RETRO SATOSHI KON (épisode 4/4): Paprika

RETRO SATOSHI KON (épisode 4/4): Paprika

Adapté d’un roman de l’écrivain japonais Yasutaka Tsutsui paru en 1993, Paprika représente la culmination et l’aboutissement des thématiques chères à Satoshi Kon depuis le début de sa carrière. Quatrième et dernier film du réalisateur avant son décès en 2010, ce feu d’artifice jubilatoire apparaît comme l’apothéose de ses expérimentations techniques et narratives. Questionnant encore une fois la nature de ce que nous percevons comme réalité, le réalisateur met en scène une fusion de l’abstrait et du concret en proposant une somptueuse exploration du subconscient humain. Un mille-feuille narratif foisonnant d’idées qui rassasiera à coup sûr les amateurs de japanimation et de cinéma en général. Attention, article à haute teneur en spoilers à ne lire qu’après visionnage !

Une puissante interface permettant à son utilisateur de partager ses rêves, le DC-Mini, est dérobée au sein d’un laboratoire de recherches psychiatriques. Encore en phase de développement la machine permet déjà de sonder les tréfonds de l’inconscient et son ravisseur semble vouloir s’en servir à distance afin de projeter des rêves et ainsi oblitérer la personnalité de personnes innocentes. La directrice des recherches, le Dr. Atsuko Chiba, décide alors par le biais de son alter-ego onirique Paprika de s’aventurer dans le monde des rêves pour découvrir qui s’est emparé du DC-Mini et empêcher une collision imminente entre la dimension des rêves et notre réalité.

Si dans Perfect Blue, Millennium Actress, Tokyo Godfathers et sa série Paranoïa Agent le rêve et le fantasme faisaient irruption dans la réalité afin d’appuyer l’évolution des personnages, nous sommes ici dans un maelström chaotique où le réel et l’illusion sont deux univers totalement perméables. Ainsi, en brouillant définitivement la démarcation séparant ces deux strates, Satoshi Kon ne s’intéresse pas seulement à son intrigue policière qui semble relativement secondaire, mais bien à l’inconscient de ses personnages et à leur désirs refoulés. Ce qui prédomine dans Paprika n’est donc pas la représentation du rêve mais l’interprétation quasi freudienne de ses symboles et transpositions afin de mieux comprendre les motivations des protagonistes.

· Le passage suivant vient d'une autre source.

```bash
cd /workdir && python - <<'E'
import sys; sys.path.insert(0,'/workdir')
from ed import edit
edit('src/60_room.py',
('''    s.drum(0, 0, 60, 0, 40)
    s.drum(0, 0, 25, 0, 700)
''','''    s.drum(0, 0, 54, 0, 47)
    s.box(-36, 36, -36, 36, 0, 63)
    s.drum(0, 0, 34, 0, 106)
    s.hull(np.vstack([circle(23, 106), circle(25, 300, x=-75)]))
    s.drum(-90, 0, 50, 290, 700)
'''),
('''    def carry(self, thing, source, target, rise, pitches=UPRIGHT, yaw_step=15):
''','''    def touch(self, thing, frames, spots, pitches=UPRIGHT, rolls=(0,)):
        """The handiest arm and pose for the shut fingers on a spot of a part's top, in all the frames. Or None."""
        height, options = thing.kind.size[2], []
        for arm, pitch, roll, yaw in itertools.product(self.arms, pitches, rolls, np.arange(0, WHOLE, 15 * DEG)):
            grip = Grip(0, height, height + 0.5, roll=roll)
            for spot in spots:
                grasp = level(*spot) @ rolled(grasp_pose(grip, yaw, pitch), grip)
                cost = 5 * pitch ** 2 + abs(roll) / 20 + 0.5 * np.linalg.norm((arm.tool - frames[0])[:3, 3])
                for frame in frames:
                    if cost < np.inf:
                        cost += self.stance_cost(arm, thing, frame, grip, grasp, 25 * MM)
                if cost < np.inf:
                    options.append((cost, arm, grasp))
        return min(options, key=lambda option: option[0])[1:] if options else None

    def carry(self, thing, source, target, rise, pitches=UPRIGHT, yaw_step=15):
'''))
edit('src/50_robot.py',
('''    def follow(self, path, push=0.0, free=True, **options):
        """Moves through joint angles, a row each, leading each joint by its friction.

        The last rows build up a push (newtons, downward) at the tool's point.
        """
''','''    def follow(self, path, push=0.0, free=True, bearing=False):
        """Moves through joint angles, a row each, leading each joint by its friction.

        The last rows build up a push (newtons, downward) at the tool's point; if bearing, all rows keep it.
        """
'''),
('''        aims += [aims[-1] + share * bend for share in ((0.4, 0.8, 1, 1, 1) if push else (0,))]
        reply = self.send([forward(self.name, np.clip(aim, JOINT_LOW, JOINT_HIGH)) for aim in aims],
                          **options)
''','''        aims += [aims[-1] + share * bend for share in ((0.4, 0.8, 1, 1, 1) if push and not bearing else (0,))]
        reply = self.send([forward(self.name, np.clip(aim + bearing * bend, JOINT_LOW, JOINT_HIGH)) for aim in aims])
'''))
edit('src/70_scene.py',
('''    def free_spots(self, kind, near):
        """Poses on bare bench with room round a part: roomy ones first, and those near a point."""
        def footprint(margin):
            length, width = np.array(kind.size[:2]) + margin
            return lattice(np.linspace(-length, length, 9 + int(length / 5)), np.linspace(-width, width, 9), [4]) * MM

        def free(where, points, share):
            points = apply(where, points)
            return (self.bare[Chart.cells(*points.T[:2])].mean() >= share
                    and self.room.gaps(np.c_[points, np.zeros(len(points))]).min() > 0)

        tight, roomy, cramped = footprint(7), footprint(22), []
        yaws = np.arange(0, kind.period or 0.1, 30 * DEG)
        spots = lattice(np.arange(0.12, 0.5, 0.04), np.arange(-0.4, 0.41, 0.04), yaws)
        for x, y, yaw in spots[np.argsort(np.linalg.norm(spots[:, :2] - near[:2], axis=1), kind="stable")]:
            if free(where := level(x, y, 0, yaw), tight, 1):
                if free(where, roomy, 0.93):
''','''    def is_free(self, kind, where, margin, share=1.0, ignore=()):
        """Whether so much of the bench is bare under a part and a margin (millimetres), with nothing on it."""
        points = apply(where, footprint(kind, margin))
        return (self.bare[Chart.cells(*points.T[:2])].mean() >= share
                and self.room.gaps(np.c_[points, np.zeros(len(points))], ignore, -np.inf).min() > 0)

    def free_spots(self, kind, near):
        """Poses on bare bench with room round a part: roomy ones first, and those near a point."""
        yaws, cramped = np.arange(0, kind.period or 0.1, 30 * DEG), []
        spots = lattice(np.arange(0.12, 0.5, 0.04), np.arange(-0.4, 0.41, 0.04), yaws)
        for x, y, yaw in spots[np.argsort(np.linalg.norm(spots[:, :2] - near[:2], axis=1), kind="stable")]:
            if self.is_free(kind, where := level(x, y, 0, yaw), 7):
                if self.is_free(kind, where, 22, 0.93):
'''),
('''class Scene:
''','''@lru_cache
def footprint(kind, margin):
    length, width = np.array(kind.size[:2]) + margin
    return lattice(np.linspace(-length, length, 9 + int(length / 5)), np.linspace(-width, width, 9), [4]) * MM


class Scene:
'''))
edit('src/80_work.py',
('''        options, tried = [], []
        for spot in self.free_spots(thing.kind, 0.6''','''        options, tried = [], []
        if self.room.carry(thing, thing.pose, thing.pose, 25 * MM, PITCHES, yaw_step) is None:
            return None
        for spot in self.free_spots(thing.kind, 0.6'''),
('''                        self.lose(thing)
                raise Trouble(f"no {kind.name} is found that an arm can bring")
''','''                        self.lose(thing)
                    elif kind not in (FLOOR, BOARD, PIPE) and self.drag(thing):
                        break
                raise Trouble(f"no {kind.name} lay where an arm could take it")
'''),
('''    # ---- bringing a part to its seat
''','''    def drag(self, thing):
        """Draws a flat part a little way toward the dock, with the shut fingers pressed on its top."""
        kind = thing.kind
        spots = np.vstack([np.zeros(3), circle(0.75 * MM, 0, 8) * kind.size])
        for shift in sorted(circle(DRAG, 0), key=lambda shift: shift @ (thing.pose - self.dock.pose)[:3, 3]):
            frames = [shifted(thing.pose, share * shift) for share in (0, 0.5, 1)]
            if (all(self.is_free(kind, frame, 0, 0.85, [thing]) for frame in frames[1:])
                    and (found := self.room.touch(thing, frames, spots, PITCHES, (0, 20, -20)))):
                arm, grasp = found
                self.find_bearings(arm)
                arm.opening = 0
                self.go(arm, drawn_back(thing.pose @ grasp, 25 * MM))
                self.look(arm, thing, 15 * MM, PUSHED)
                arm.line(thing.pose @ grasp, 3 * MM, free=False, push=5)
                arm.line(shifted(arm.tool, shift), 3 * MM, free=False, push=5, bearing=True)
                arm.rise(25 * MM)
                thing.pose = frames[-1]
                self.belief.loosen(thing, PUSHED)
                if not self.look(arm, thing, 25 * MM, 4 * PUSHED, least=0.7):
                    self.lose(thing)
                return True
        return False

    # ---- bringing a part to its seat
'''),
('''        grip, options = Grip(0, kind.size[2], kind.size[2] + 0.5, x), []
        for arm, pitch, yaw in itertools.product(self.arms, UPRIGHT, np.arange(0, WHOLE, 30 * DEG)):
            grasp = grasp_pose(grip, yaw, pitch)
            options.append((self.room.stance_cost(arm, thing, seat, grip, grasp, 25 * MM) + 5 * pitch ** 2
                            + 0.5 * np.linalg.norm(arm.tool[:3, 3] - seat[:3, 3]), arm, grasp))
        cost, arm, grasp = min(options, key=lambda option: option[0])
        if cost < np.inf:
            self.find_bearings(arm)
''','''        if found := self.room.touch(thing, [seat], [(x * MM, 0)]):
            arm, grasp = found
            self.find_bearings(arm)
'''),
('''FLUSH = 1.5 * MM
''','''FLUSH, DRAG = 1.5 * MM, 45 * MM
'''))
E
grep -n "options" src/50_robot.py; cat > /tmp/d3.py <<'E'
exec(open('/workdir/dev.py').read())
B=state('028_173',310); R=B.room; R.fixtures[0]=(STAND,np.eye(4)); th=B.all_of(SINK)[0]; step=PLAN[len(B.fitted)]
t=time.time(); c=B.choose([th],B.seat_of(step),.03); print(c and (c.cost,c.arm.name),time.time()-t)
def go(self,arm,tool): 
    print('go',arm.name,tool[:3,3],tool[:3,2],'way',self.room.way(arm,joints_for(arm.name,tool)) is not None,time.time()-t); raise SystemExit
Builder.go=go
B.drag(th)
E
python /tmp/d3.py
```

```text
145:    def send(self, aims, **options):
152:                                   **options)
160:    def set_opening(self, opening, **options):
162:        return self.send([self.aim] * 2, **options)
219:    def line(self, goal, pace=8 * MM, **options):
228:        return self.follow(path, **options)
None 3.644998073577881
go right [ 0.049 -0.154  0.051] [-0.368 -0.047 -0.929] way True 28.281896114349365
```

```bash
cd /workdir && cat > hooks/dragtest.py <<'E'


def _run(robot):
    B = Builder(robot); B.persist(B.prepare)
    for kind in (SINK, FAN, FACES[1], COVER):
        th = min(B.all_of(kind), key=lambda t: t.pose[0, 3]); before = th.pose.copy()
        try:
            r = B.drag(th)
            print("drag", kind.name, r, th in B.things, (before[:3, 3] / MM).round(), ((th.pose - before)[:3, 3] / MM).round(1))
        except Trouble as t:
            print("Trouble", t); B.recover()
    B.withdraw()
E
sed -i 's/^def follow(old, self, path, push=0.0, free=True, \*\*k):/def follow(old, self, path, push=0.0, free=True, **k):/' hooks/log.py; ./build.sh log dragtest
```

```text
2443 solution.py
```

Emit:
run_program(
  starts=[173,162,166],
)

En ce sens les personnages principaux du métrage sont tous incomplets, à la recherche d’une part d’eux-même. Dans la plus pure tradition des films enfantés par Kon et son équipe, ce sont des âmes entre deux rives en quête d’identité. D’une manière assez évidente notre héroïne le docteur Chiba Atsuko et son alter ego onirique Paprika symbolisent bien cette dualité. Alors que l’une est une femme cérébrale austère apparemment dénuée d’émotions et totalement absorbée par sa carrière, l’autre nous apparaît comme une fée pétillante pleine de fantaisie et guidée par ses instincts. Ce sont deux facettes d’une même personnalité compartimentée cherchant à se réunir. Lors d’une conversation fantasmée entre ces deux incarnations – ou plutôt “désincarnations“ – Paprika en viendra même à demander à Chiba si notre être éveillé n’est pas seulement une fraction de notre subconscient, remettant ainsi en cause la réalité même de notre monde physique.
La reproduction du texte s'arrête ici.